Geocaching z urządzeniem GPS na Białorusi?

8

Znalazłem ludzi mówiących na forach geocachingowych, że urządzenia GPS nie są legalne (lub stanowią problem) na Białorusi. Dlatego zaleca się buforowanie za pomocą smartfona. Ale takie fora są dość problematyczne jako źródło informacji.

Czy są jakieś potencjalne problemy prawne z geocachingiem na Białorusi?

Czy chodzenie z urządzeniem GPS wzbudzi podejrzenia, że ​​jestem szpiegiem?

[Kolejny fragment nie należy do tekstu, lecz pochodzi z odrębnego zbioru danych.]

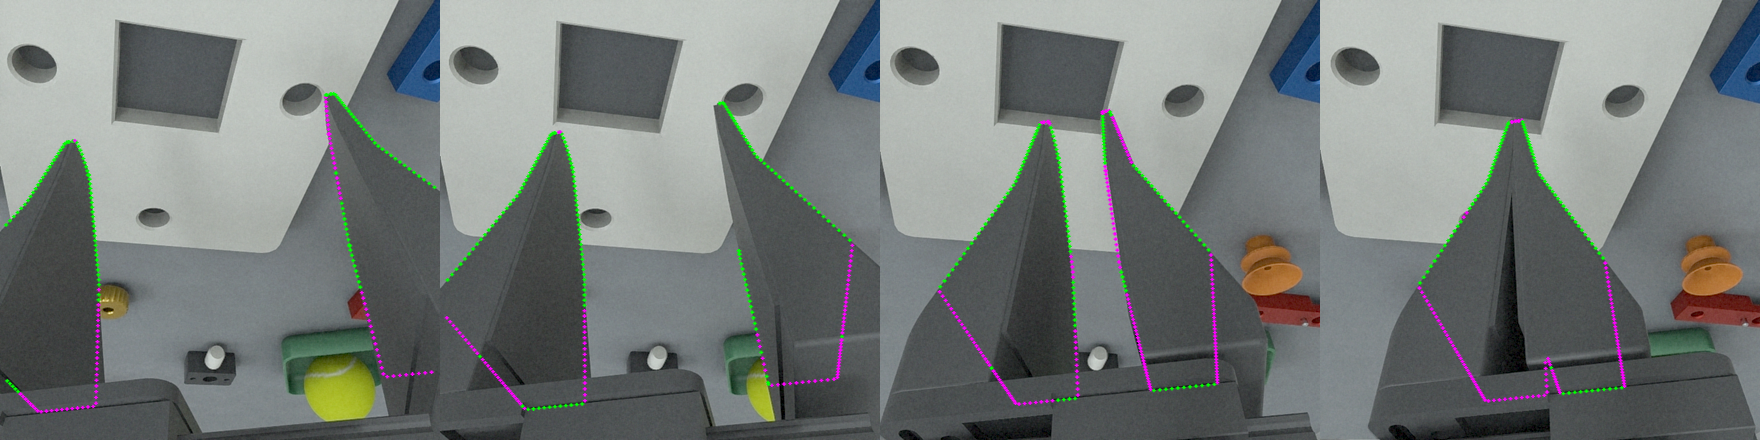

Czy też nawigacja GPS jest uważana przez Milicję za normalną działalność turystyczną i są do tego przyzwyczajeni i nawet nie zawracają mi głowy sprawdzaniem?

Żeglarz naddunajski
źródło
Podczas geocaching nie chodzi tylko o urządzenie GPS. Często robisz bardzo podejrzane rzeczy (mam nadzieję, że nie wyglądasz podejrzanie :-) Zrobiłem rzeczy w Wielkiej Brytanii, których nie rozważałbym na Białorusi za milion lat.
gnasher729,
Niektórzy geocacherowie zostali przesłuchani przez specjalne bezpieczeństwo w Gruzji, na tej samej skrzynce, którą zrobiłem w ogrodzie botanicznym w Tbilisi. Ponieważ skrytka była blisko (około pół kilometra) od miejsca zamieszkania premiera. Pamięć podręczna była regularna. Dość mała jak na potencjalną bombę atomową: D
Żeglarz z Dunaju

Odpowiedzi:

5

Znaczna część byłego ZSRR jest, przynajmniej na papierze, dość niespokojna w używaniu urządzeń GPS; w 1997 r. w Rosji była dobrze nagłośniona sprawa, w której amerykański inżynier został (krótko) uwięziony za przypadkowe użycie jednego w pobliżu obszaru wojskowego.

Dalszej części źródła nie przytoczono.